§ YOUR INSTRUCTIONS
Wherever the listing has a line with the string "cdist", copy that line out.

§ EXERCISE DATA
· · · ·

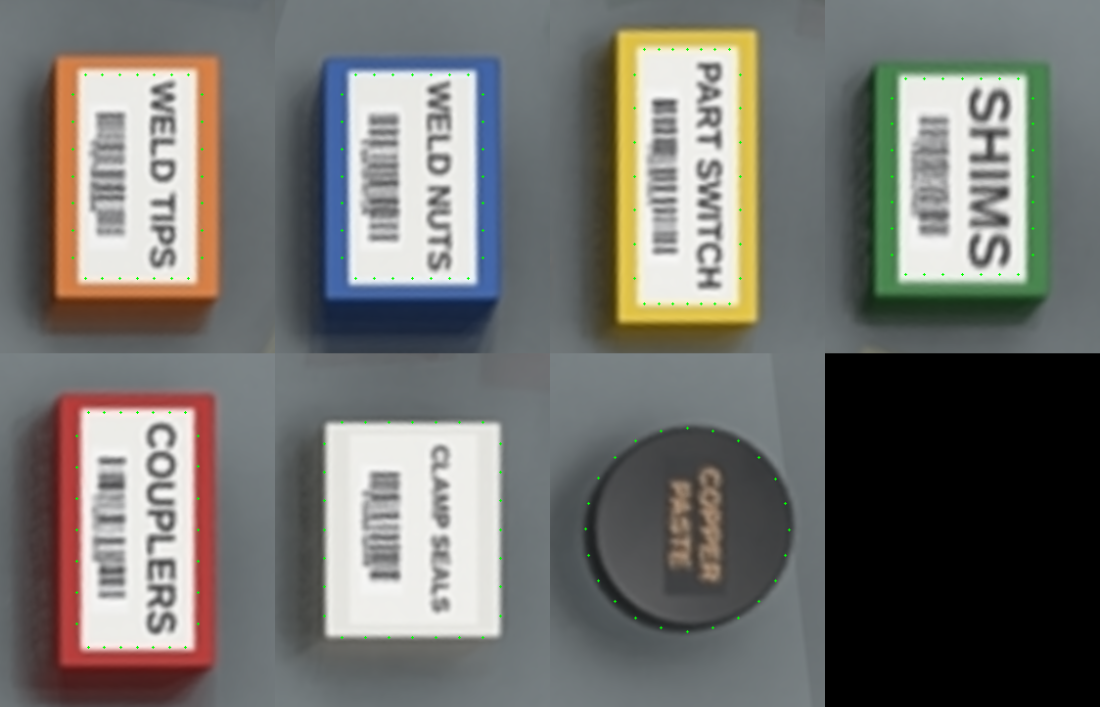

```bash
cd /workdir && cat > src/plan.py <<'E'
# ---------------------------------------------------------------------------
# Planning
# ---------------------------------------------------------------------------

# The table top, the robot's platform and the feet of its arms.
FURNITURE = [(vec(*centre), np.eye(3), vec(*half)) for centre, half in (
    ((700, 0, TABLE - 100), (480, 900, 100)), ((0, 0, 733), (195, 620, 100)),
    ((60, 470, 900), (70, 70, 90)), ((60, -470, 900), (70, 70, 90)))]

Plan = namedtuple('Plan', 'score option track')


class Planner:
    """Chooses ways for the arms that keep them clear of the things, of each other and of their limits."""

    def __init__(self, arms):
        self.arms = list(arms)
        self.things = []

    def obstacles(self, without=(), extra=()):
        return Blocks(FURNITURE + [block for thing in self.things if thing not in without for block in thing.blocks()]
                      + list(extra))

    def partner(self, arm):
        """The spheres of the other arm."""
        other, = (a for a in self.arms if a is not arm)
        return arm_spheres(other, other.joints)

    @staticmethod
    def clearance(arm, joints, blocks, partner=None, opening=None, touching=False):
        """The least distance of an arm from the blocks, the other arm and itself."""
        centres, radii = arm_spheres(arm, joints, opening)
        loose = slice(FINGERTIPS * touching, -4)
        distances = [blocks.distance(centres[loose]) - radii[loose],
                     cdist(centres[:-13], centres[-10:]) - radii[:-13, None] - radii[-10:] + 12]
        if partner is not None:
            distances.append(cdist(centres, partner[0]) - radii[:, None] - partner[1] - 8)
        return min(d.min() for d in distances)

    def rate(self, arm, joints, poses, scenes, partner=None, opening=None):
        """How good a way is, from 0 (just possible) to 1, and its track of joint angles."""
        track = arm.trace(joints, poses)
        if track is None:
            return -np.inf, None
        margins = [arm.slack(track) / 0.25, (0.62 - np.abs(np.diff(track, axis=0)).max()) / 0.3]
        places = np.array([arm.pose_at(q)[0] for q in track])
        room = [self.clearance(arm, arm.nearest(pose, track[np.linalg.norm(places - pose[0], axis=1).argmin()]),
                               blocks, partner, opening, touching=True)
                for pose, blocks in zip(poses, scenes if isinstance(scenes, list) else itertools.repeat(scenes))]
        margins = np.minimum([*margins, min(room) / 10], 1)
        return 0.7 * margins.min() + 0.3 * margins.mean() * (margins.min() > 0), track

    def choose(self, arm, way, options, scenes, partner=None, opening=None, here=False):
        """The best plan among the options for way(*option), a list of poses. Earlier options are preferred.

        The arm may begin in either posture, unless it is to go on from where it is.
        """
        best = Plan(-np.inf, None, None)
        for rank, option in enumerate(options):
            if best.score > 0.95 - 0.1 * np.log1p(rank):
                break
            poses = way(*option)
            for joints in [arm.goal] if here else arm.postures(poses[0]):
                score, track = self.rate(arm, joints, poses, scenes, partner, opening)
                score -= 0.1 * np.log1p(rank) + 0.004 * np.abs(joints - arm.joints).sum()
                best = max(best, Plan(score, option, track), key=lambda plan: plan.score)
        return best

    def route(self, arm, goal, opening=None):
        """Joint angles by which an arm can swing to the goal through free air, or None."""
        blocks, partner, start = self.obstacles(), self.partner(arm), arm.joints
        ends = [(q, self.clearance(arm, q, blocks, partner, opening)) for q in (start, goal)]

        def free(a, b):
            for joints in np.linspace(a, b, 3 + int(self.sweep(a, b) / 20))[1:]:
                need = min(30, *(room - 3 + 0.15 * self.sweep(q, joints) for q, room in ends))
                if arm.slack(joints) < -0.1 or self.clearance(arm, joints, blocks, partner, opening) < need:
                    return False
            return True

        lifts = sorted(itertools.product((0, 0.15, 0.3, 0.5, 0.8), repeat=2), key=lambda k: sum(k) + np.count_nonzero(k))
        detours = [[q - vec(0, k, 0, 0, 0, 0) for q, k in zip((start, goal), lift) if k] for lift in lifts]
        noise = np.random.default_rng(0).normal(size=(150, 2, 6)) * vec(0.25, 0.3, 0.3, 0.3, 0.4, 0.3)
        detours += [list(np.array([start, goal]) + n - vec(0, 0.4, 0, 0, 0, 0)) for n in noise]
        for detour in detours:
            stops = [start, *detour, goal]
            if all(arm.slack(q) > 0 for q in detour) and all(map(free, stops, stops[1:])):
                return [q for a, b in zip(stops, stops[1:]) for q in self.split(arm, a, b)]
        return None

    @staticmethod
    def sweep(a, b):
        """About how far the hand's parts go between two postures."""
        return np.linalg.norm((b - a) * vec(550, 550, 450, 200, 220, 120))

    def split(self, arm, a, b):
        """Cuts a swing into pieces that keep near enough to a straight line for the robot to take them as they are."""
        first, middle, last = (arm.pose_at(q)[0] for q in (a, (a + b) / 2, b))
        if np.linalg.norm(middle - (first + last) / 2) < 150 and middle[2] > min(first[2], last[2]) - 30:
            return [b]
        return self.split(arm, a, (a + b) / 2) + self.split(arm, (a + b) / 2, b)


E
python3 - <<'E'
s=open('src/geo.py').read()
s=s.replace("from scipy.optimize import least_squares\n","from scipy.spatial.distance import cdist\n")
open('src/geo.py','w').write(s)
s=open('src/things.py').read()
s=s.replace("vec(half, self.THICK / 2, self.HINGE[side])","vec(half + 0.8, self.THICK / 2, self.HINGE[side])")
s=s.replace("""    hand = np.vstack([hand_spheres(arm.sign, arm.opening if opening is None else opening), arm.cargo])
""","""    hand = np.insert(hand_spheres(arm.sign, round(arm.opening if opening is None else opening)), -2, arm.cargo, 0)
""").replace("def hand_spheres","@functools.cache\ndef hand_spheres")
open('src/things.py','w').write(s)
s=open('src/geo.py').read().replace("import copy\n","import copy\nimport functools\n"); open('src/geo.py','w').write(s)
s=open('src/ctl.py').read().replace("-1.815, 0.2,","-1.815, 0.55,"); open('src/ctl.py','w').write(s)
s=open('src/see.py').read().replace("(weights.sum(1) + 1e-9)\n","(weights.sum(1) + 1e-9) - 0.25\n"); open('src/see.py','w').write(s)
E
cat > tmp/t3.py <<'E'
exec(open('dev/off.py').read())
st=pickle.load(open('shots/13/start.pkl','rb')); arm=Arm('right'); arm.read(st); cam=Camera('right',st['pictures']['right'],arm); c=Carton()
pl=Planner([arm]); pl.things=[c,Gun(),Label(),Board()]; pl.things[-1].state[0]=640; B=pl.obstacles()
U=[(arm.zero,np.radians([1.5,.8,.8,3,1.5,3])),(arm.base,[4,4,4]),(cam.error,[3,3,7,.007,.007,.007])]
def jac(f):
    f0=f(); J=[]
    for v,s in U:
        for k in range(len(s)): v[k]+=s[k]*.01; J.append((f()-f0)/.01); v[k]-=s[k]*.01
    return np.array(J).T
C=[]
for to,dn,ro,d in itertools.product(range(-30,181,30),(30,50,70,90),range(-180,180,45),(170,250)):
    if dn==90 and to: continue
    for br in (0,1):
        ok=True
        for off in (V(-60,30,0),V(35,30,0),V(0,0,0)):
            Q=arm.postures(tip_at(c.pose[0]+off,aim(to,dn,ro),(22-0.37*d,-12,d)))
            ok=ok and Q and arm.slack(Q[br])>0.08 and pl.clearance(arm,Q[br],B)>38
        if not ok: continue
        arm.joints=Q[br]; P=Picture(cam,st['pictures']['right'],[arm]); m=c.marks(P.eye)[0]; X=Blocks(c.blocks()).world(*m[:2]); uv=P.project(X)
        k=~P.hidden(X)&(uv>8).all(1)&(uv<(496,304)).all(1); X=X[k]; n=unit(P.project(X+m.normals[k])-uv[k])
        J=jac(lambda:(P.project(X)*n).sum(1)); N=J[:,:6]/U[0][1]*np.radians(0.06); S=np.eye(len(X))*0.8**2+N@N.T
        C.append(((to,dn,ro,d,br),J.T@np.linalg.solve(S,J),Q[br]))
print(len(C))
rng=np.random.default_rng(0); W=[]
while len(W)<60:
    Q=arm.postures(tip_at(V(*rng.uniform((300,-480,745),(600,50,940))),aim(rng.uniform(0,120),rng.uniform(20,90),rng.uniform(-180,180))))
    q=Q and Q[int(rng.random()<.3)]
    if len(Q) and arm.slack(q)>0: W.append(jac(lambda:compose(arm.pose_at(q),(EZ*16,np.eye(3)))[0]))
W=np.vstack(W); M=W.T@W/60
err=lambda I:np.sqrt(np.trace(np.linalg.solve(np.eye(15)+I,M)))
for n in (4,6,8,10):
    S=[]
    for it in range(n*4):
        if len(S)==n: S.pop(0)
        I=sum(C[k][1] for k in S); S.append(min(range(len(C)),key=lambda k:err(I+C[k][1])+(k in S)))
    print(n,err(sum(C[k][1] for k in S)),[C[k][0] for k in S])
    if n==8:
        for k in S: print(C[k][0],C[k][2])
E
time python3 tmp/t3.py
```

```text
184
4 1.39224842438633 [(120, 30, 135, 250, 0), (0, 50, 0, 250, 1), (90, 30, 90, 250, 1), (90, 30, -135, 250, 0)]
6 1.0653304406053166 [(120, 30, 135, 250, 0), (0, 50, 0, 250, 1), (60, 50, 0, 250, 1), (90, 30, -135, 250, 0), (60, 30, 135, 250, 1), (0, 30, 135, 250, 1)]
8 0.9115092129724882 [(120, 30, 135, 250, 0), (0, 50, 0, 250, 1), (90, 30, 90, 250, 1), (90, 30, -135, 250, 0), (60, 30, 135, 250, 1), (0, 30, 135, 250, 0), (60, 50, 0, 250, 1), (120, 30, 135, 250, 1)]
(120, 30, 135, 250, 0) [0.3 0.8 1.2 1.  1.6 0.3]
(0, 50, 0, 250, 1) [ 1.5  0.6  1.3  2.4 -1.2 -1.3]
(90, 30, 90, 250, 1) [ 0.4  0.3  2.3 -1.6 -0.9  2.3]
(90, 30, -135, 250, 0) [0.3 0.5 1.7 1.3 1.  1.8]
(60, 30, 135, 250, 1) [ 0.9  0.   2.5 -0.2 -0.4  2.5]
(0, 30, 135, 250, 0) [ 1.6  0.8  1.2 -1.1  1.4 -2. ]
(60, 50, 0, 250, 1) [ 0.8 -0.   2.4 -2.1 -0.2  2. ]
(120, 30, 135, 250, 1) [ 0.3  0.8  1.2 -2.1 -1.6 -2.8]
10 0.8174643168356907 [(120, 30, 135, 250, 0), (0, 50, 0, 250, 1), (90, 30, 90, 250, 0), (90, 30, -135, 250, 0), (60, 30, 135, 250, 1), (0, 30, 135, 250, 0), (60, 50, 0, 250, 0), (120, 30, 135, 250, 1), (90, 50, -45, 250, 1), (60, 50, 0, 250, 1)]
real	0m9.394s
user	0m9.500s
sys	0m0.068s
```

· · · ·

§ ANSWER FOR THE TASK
                     cdist(centres[:-13], centres[-10:]) - radii[:-13, None] - radii[-10:] + 12]
            distances.append(cdist(centres, partner[0]) - radii[:, None] - partner[1] - 8)
s=s.replace("from scipy.optimize import least_squares\n","from scipy.spatial.distance import cdist\n")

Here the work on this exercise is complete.